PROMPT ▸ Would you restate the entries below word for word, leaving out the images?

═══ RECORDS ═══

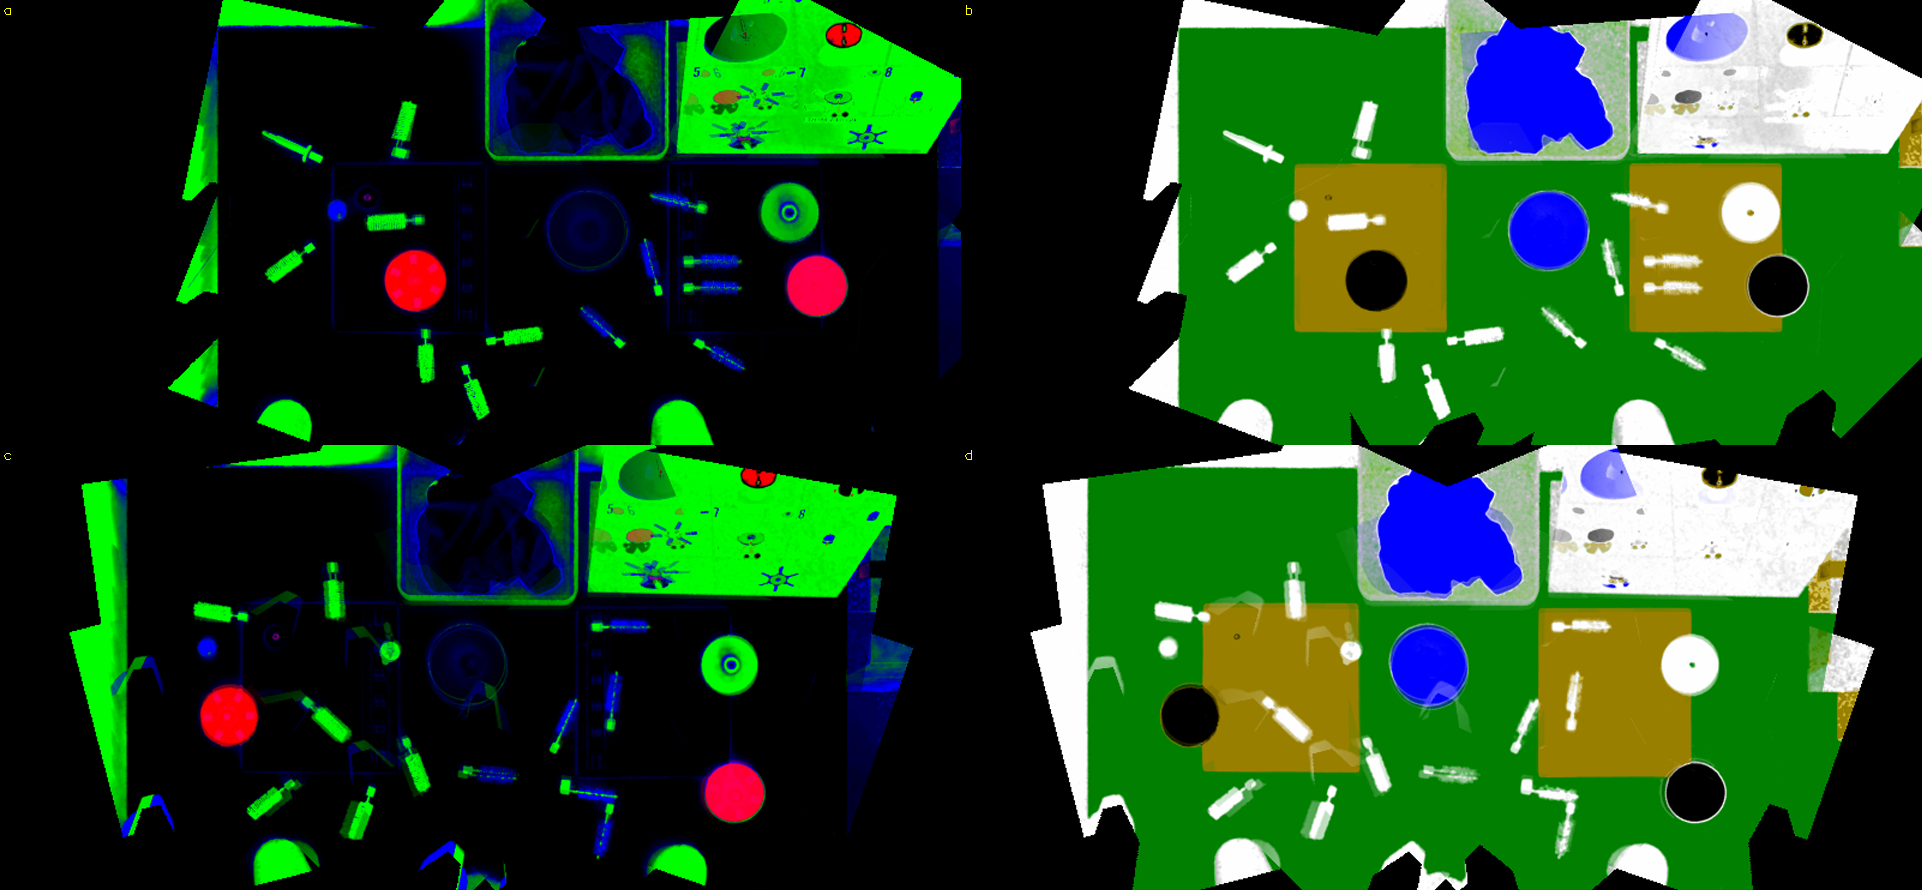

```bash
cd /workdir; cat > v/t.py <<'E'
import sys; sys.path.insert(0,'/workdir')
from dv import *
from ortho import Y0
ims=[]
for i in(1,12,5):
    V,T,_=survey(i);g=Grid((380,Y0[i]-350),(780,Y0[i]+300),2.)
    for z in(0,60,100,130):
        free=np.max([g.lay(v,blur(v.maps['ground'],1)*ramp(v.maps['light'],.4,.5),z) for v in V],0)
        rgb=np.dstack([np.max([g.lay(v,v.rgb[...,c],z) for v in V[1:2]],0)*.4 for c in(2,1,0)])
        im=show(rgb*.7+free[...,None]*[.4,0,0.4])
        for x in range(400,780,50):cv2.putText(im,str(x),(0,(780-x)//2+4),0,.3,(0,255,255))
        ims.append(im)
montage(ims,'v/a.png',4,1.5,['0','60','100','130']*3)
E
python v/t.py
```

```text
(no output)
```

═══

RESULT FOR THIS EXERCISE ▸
```bash
cd /workdir; cat > v/t.py <<'E'
import sys; sys.path.insert(0,'/workdir')
from dv import *
from ortho import Y0
ims=[]
for i in(1,12,5):
    V,T,_=survey(i);g=Grid((380,Y0[i]-350),(780,Y0[i]+300),2.)
    for z in(0,60,100,130):
        free=np.max([g.lay(v,blur(v.maps['ground'],1)*ramp(v.maps['light'],.4,.5),z) for v in V],0)
        rgb=np.dstack([np.max([g.lay(v,v.rgb[...,c],z) for v in V[1:2]],0)*.4 for c in(2,1,0)])
        im=show(rgb*.7+free[...,None]*[.4,0,0.4])
        for x in range(400,780,50):cv2.putText(im,str(x),(0,(780-x)//2+4),0,.3,(0,255,255))
        ims.append(im)
montage(ims,'v/a.png',4,1.5,['0','60','100','130']*3)
E
python v/t.py
```

```text
(no output)
```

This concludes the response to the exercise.